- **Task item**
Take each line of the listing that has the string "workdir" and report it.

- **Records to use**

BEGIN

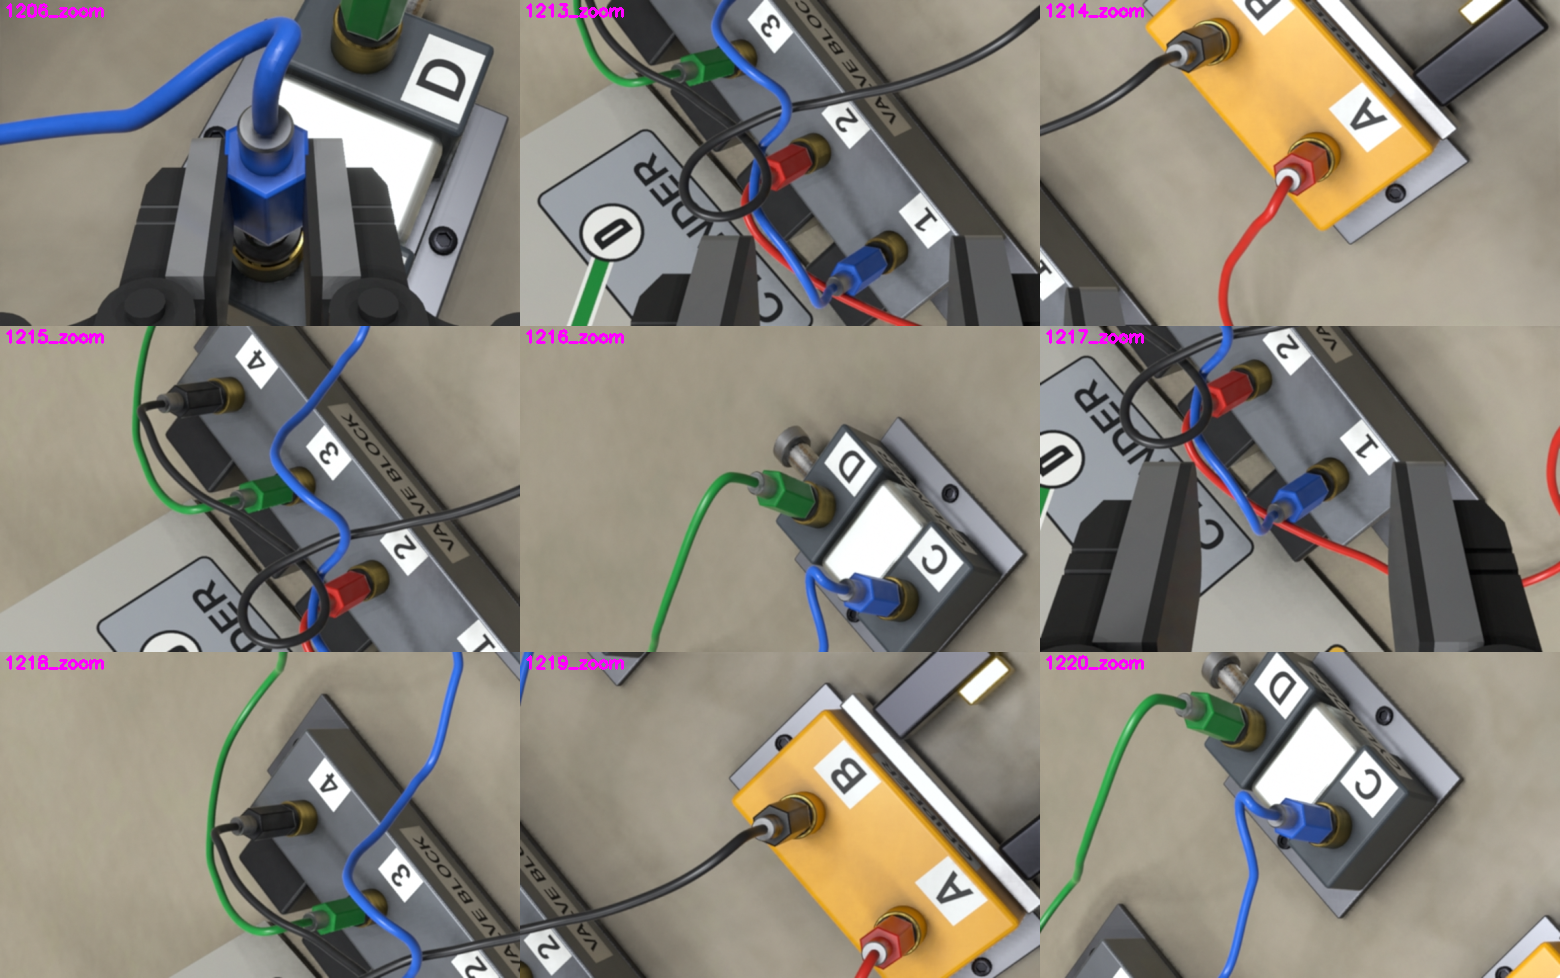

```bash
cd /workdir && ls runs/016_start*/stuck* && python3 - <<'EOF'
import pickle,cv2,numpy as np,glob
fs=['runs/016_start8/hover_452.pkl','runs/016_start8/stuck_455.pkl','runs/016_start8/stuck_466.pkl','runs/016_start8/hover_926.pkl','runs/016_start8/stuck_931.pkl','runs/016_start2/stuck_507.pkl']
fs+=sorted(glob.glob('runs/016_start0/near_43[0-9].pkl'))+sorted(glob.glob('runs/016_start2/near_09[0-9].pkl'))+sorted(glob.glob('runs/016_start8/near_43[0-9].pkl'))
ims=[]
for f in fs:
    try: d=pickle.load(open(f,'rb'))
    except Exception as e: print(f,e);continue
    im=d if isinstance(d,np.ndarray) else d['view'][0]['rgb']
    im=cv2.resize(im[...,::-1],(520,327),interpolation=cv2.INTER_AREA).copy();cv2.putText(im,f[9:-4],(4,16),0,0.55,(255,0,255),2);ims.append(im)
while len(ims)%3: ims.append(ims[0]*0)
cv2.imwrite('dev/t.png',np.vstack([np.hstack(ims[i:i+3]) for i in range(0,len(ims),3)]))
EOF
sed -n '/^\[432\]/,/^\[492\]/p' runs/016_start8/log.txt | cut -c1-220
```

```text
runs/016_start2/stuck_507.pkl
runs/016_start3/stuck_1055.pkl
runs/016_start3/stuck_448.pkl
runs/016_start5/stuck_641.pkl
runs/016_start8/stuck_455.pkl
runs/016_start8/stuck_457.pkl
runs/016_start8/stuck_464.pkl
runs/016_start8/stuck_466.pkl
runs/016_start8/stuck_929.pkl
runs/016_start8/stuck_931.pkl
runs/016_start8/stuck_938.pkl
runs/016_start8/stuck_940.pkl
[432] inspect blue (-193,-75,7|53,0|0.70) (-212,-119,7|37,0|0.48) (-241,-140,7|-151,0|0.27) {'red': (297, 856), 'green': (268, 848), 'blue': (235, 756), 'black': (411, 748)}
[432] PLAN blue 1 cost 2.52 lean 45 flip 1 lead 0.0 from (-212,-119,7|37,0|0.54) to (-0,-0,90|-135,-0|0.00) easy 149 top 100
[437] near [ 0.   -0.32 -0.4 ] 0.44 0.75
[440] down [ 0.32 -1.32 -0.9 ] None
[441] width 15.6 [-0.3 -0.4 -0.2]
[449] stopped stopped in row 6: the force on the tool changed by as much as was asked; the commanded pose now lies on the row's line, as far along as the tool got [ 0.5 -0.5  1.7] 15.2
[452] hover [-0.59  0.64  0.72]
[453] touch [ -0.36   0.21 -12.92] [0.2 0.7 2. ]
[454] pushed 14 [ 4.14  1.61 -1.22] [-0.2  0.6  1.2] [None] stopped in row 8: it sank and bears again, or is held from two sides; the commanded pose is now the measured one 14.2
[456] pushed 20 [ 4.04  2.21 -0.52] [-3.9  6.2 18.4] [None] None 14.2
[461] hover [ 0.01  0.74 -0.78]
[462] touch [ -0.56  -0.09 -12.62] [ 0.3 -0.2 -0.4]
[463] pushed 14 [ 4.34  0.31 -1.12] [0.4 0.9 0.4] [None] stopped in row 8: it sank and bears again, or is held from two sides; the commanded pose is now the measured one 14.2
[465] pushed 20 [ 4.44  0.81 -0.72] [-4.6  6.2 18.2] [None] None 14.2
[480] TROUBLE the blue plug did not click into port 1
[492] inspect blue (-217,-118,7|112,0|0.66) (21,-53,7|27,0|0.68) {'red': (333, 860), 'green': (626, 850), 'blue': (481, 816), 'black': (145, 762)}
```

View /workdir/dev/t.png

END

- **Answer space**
cd /workdir && ls runs/016_start*/stuck* && python3 - <<'EOF'
View /workdir/dev/t.png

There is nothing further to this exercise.